Traders or Commodity Finance Banks part XXIII: Did Capital One run into a Commodity Pre-Pay Wall ?

In our last post we touted a too-big too fail return in the commodity-sector (a name nobody dare to pronounced. Today prices are down but market volatility is up (VaR is up, prices are down). Capital one, a FDIC-insured bank is allowed to skip a $1B margin call related to energy exposure of an undisclosed nature.

Zero hedge suggested that the CFTC (Fed by extension) was quietly bailing out Capital One.

`As part of that business, Capital One enters into commodity swaps with its commercial oil and gas clients to help them mitigate the risk of energy price swings and the related borrowing risks. Typically, those trades do not bring Capital One’s swaps exposure anywhere close to the CFTC’s registration threshold, according to the CFTC’s Friday notice“.
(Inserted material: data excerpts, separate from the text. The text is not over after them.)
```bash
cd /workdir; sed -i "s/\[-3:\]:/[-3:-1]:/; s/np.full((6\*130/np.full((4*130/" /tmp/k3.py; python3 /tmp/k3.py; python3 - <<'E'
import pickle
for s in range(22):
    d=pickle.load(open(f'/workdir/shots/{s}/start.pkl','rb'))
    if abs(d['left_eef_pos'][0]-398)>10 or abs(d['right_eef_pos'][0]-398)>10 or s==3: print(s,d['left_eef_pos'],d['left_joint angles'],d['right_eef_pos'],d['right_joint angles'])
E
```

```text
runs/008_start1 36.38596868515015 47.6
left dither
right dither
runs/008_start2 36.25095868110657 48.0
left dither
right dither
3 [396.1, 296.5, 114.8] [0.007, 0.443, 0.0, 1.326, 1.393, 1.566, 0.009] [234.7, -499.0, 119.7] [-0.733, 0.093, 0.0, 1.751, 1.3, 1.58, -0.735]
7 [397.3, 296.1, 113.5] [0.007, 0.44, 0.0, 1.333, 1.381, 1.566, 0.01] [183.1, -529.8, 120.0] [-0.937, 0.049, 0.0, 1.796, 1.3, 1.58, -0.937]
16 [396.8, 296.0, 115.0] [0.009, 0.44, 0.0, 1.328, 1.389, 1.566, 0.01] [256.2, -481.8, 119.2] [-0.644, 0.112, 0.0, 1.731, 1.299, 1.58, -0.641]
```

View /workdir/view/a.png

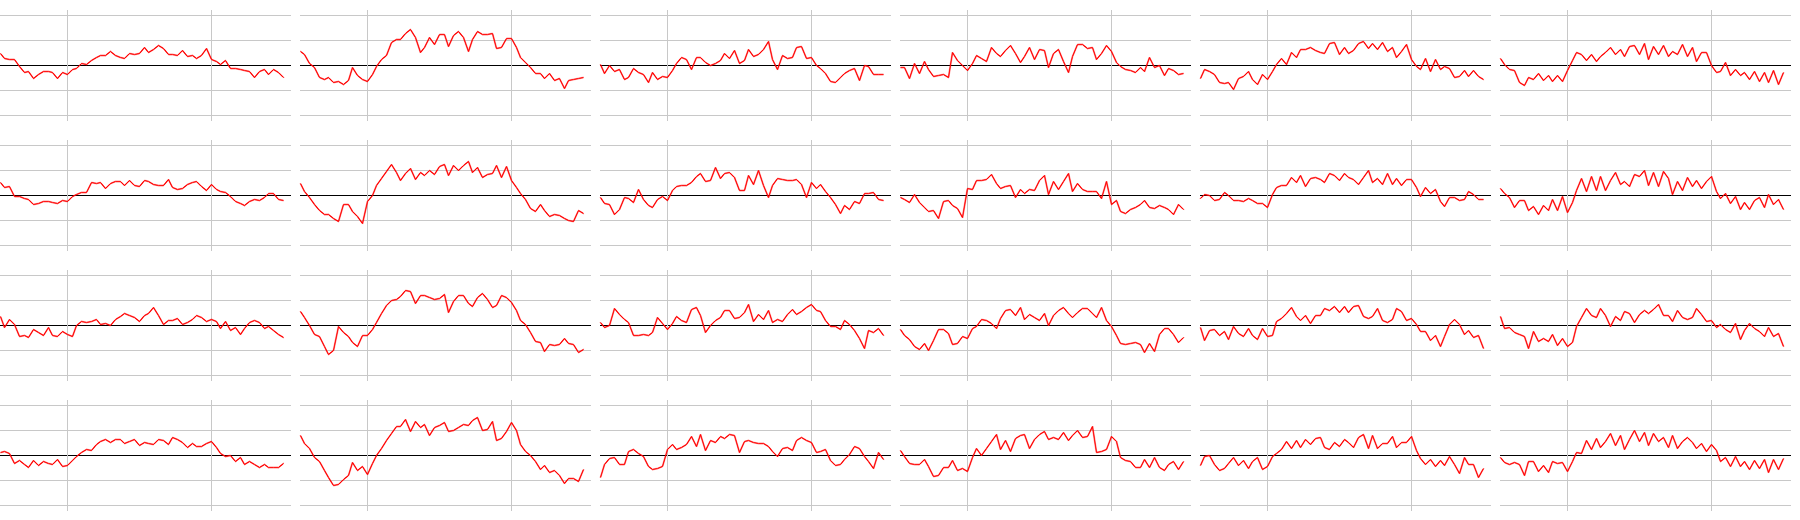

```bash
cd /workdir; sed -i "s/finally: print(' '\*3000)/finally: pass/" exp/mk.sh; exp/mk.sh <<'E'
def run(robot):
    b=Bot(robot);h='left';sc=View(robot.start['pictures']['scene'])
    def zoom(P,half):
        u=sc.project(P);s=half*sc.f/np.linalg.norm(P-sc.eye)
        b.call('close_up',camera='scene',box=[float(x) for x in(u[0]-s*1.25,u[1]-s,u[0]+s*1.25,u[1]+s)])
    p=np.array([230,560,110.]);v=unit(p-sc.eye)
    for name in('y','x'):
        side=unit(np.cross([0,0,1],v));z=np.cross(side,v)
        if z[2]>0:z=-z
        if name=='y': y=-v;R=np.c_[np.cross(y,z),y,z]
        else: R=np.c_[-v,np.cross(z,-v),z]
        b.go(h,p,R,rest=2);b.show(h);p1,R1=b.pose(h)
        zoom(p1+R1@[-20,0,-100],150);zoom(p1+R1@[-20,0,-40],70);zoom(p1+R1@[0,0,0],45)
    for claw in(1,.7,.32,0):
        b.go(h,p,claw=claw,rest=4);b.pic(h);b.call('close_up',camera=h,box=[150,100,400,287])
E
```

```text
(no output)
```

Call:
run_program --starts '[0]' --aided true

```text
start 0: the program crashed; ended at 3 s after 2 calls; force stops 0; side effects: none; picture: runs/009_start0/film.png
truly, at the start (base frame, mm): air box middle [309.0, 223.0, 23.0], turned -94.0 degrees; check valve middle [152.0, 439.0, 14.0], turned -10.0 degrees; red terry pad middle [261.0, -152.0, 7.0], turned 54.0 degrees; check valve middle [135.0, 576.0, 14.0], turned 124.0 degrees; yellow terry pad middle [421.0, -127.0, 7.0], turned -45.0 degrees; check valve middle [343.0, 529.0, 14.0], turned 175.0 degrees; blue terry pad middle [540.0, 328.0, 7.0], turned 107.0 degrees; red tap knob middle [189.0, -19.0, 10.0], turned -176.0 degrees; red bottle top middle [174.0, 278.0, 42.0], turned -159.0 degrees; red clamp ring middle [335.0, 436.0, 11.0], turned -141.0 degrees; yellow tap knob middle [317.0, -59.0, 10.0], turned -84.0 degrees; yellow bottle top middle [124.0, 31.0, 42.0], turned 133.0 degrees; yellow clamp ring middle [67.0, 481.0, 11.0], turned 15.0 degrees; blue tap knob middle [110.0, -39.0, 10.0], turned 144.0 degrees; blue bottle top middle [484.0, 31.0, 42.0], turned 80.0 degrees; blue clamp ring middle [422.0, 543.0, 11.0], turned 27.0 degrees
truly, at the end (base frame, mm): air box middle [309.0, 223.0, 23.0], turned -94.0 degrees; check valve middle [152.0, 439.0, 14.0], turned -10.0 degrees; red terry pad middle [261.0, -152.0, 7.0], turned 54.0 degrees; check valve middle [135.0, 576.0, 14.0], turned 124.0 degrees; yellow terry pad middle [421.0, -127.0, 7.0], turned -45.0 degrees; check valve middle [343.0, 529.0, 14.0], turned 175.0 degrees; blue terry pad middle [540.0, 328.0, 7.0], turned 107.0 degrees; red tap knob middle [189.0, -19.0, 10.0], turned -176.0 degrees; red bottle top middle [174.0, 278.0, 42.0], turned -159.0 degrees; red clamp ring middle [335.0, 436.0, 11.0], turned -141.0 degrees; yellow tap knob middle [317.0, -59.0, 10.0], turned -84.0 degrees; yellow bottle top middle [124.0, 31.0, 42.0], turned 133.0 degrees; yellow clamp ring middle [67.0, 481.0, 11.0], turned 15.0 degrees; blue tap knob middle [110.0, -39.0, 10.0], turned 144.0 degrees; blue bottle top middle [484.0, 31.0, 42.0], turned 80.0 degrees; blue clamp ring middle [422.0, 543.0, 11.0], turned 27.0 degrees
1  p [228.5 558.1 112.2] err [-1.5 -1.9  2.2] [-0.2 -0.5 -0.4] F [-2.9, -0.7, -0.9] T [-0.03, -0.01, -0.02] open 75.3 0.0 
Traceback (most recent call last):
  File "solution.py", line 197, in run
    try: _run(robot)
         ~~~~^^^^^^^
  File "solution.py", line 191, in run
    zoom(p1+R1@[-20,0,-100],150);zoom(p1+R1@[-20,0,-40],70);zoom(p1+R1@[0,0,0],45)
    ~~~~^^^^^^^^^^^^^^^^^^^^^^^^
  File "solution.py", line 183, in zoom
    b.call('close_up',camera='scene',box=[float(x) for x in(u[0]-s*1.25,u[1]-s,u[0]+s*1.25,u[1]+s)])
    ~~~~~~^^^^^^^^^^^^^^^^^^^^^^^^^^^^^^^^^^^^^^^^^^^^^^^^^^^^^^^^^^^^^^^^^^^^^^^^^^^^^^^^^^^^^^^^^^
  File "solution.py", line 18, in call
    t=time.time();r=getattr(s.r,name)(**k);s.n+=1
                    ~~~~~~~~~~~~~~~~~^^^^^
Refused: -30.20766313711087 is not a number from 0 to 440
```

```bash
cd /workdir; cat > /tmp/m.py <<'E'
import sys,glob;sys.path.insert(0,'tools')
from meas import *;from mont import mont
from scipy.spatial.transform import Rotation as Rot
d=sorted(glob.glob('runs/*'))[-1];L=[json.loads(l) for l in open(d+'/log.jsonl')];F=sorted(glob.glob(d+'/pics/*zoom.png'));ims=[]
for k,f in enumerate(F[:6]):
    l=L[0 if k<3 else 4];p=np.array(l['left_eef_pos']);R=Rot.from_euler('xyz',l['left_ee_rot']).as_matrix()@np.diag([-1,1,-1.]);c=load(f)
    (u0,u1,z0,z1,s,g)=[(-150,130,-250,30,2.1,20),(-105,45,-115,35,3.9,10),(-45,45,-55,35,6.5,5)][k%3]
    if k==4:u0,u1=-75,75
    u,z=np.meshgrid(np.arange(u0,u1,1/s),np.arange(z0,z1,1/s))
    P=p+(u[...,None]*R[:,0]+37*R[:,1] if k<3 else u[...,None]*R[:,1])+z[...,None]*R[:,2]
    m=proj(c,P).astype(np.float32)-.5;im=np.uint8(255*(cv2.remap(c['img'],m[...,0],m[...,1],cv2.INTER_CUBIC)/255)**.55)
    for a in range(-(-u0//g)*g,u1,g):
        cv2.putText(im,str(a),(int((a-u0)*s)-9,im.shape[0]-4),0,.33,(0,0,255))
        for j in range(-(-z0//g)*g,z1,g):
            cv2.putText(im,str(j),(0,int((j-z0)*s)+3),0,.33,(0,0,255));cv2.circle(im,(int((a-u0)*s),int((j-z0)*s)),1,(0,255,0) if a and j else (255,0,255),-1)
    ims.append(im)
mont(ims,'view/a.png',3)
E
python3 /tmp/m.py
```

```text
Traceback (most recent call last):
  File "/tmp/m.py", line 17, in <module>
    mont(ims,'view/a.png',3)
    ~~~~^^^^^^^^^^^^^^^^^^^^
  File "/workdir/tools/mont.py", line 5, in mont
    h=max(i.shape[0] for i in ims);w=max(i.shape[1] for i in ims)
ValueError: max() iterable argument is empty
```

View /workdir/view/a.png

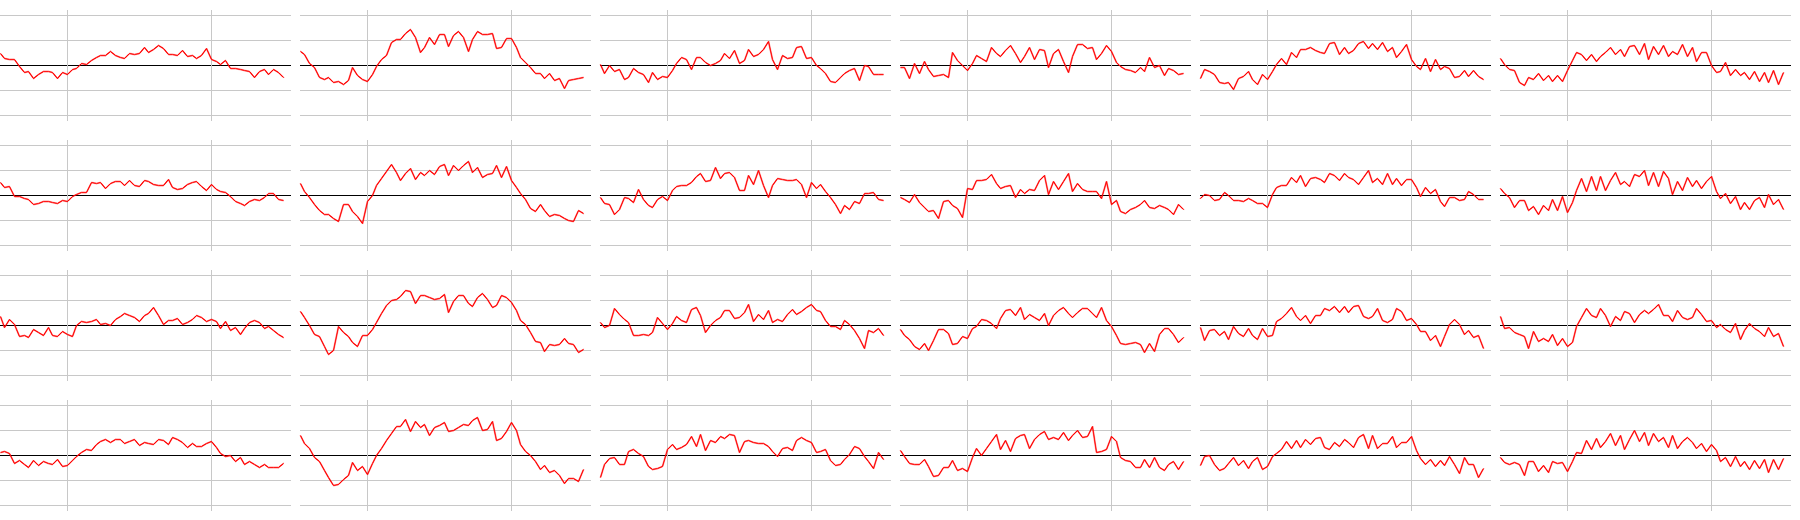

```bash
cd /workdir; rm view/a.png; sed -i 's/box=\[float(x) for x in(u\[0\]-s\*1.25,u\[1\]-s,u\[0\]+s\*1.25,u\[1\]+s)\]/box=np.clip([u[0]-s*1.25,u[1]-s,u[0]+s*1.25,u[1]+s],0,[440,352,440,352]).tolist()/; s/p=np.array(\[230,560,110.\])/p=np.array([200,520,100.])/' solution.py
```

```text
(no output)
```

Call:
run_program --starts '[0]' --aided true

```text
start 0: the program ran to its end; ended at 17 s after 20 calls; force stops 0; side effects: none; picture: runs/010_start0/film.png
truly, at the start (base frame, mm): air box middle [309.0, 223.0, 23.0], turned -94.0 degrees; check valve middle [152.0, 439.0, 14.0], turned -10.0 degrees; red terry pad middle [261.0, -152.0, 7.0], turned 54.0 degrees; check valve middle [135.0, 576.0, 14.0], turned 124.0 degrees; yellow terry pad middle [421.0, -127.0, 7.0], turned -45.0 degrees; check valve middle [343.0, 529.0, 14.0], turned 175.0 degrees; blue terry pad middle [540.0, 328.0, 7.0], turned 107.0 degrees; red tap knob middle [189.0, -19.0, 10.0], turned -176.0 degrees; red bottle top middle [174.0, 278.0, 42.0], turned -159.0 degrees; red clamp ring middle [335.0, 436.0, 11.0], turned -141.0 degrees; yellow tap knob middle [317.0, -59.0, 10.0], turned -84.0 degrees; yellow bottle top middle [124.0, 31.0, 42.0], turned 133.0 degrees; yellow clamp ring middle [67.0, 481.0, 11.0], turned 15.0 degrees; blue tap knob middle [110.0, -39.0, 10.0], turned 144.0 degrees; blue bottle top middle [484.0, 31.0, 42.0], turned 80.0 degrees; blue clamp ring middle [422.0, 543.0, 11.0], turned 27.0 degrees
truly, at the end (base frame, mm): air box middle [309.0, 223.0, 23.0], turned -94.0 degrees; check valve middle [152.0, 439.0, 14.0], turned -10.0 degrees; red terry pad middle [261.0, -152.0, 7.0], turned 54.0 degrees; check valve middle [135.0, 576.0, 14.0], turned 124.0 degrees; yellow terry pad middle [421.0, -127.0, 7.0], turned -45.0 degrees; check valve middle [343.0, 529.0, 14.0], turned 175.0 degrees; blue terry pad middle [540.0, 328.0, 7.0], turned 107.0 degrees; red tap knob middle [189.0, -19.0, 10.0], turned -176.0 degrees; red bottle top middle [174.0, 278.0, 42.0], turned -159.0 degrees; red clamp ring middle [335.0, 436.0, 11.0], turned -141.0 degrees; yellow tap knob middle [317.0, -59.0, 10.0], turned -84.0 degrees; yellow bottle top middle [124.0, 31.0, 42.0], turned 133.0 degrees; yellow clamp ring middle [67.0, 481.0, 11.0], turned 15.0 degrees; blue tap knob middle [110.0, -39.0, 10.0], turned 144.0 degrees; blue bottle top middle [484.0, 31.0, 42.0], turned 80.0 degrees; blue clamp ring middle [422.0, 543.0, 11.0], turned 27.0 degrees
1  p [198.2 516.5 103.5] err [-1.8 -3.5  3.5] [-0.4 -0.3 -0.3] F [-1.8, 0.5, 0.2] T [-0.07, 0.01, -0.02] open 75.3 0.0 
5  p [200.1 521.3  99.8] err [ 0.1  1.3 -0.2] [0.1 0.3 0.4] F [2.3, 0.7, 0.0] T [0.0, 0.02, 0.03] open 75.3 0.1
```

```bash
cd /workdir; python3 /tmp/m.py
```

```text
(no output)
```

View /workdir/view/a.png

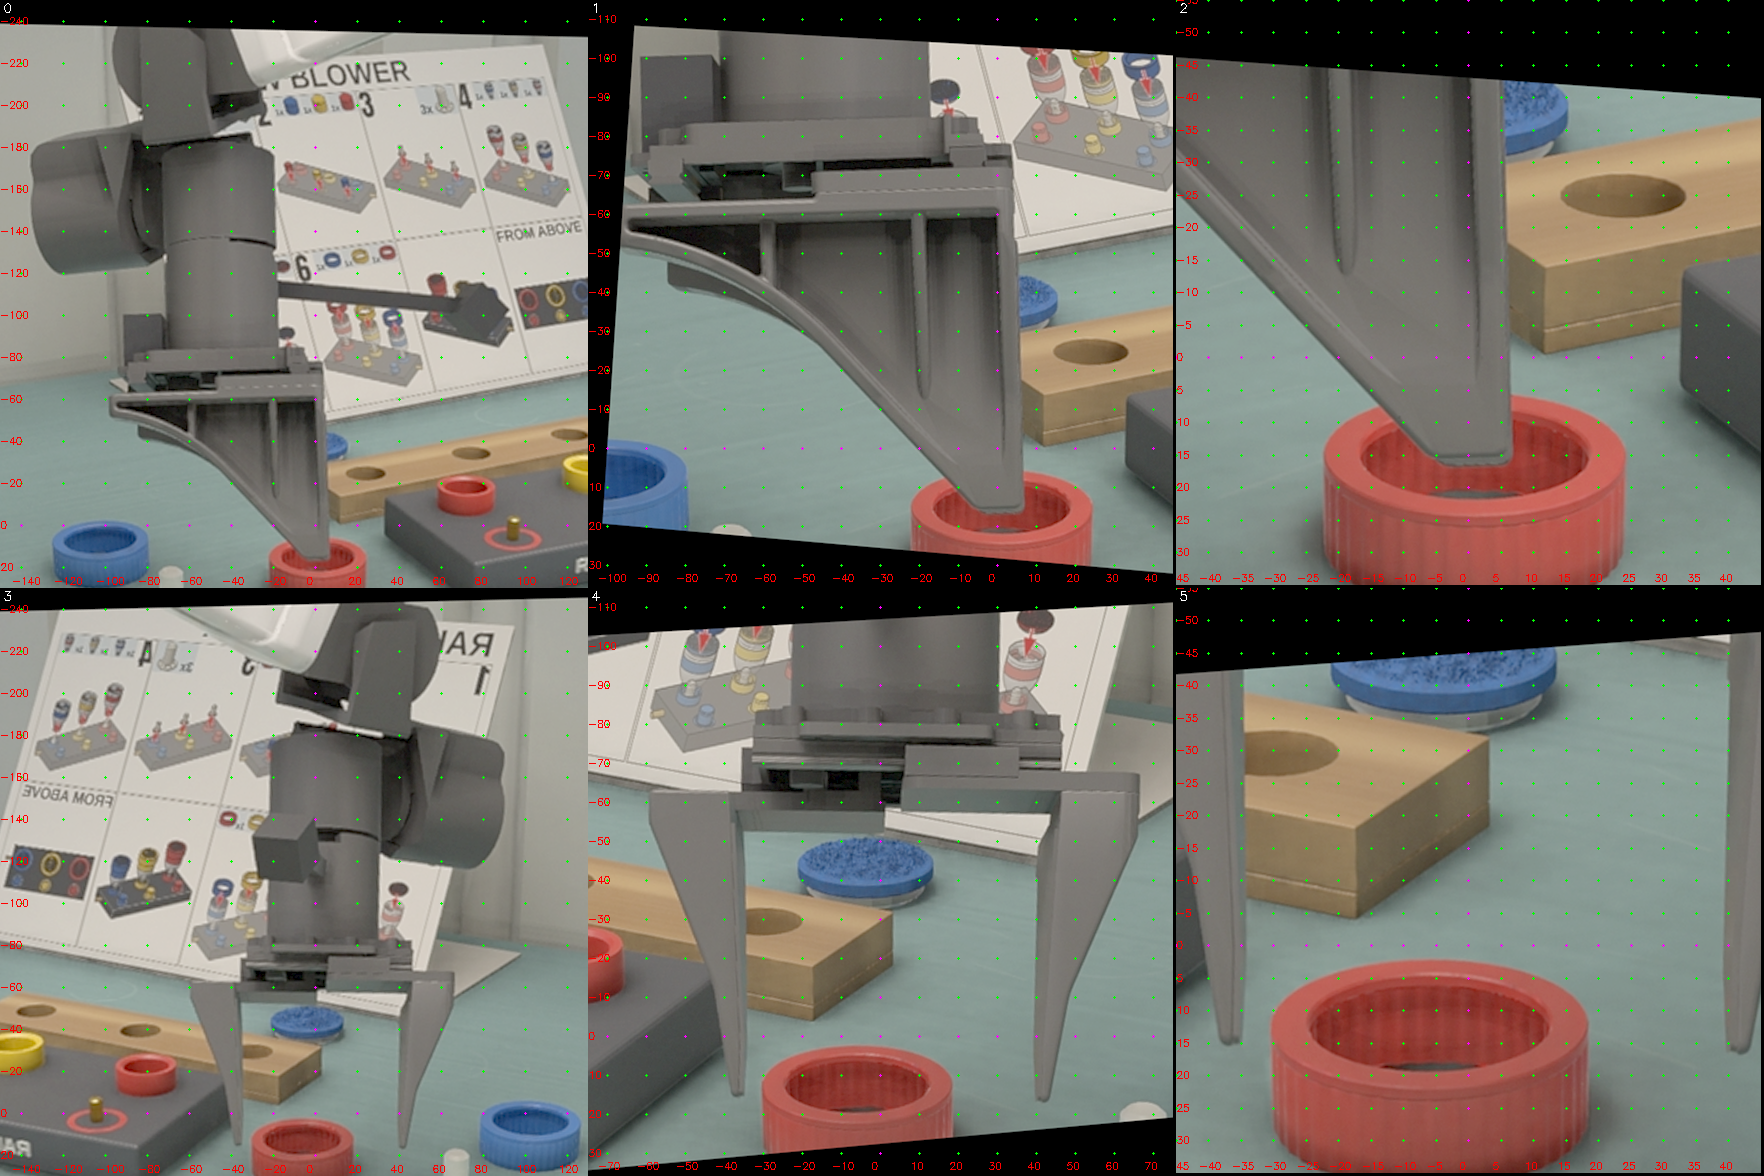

But the 50% plunge in crude oil prices caused by the coronavirus and a flood of supply by top producers has seen its exposure on those swaps balloon, putting it on course to hit the threshold by the end of this month, the CFTC said.

As Reuters details, the threshold kicks in if a bank has $1 billion in daily average aggregate commodity swap exposure that is not secured by collateral, such as cash margin. Which, it appears, was the case with CapitalOne.

Why was Capital one spec’ing long crude anyway” asked a trader ?

He noted that they cannot really call it a “hedge“ as they are directly hurt by falling prices…

-Capital One is not registered as a swap dealer, nor is a major swap participant with the CFTC. -How in the course of normal lending can they be long the equivalent of 50,000 Nymex contracts.

“The cumulative exposure facing Capital One would be many billions, and could potentially render the bank insolvent”.

The Virginia-based lender with less than a 1.5% exposure to the U.S energy and 3-sig worst case scenario prints a $1B loss or (is it more a $2B). These inputs can be left for further scrutiny.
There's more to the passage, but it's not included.